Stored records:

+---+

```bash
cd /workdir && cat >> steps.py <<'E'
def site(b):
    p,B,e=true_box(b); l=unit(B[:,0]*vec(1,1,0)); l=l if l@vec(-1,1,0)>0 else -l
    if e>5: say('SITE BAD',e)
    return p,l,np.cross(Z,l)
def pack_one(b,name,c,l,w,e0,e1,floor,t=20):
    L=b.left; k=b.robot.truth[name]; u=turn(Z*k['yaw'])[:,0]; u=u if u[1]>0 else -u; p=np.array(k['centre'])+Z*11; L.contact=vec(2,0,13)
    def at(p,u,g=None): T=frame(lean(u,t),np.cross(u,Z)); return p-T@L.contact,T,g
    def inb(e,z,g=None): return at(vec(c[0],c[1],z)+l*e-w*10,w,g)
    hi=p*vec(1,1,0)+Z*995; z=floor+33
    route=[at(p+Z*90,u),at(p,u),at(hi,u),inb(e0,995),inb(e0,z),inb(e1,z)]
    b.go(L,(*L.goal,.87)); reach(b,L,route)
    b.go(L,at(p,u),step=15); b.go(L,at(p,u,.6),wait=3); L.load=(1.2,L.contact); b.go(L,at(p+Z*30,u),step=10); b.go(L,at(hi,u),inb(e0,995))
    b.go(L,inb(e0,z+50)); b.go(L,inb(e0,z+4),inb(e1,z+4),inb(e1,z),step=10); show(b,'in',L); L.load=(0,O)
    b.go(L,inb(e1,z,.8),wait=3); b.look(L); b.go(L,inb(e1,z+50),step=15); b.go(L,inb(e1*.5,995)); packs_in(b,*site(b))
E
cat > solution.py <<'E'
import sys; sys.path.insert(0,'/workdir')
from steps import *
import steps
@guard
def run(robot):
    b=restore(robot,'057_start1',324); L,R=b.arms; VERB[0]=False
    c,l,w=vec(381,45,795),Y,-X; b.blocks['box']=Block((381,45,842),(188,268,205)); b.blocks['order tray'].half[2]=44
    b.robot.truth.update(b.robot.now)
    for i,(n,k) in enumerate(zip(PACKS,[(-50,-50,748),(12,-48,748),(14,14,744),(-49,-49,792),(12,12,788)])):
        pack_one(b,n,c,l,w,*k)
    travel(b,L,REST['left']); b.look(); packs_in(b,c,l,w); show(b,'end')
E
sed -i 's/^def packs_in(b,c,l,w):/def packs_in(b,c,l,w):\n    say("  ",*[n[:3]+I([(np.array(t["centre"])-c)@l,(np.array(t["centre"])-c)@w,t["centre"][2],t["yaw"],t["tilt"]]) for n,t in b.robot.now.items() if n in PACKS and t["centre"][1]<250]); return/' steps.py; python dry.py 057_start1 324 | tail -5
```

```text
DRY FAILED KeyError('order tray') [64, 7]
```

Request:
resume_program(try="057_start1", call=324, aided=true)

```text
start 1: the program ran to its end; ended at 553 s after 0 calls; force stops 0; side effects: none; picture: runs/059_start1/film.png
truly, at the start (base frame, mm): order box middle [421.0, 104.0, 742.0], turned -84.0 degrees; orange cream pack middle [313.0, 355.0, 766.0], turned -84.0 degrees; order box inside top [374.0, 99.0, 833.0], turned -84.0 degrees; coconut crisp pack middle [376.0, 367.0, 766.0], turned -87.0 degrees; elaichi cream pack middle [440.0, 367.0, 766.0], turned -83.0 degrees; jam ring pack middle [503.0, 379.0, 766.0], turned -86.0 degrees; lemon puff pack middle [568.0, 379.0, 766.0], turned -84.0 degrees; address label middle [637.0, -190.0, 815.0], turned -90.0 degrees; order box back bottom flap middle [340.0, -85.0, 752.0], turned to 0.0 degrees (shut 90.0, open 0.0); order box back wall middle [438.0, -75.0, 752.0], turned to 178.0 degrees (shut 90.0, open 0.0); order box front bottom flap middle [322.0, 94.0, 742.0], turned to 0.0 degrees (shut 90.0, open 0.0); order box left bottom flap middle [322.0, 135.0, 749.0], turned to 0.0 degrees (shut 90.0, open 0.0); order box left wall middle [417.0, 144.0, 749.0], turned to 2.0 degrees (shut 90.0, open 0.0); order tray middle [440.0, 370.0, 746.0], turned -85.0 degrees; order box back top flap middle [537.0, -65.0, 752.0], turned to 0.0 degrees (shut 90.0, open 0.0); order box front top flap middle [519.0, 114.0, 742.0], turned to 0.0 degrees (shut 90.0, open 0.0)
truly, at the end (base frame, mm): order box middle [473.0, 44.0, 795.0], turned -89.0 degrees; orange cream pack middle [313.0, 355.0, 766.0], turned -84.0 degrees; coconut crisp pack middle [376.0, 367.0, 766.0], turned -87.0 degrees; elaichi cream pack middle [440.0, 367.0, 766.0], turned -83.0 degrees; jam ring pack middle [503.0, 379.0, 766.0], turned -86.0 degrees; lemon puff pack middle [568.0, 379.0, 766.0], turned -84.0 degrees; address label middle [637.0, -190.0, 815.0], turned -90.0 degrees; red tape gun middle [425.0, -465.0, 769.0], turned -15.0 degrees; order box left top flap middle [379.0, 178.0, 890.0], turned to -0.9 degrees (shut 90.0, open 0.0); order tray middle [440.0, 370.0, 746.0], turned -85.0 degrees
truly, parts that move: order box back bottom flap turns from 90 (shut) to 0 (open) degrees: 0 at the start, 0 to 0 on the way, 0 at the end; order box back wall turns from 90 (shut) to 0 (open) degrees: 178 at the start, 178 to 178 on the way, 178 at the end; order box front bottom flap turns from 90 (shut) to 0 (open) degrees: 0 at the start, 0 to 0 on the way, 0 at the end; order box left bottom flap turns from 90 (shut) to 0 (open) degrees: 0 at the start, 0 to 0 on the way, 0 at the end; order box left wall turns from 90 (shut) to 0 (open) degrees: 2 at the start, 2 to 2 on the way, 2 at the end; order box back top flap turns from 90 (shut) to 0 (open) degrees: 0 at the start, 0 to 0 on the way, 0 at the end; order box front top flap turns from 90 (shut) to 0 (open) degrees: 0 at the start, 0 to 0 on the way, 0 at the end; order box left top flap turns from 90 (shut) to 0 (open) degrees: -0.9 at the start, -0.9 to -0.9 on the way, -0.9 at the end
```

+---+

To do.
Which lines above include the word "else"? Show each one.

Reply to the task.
    p,B,e=true_box(b); l=unit(B[:,0]*vec(1,1,0)); l=l if l@vec(-1,1,0)>0 else -l
    L=b.left; k=b.robot.truth[name]; u=turn(Z*k['yaw'])[:,0]; u=u if u[1]>0 else -u; p=np.array(k['centre'])+Z*11; L.contact=vec(2,0,13)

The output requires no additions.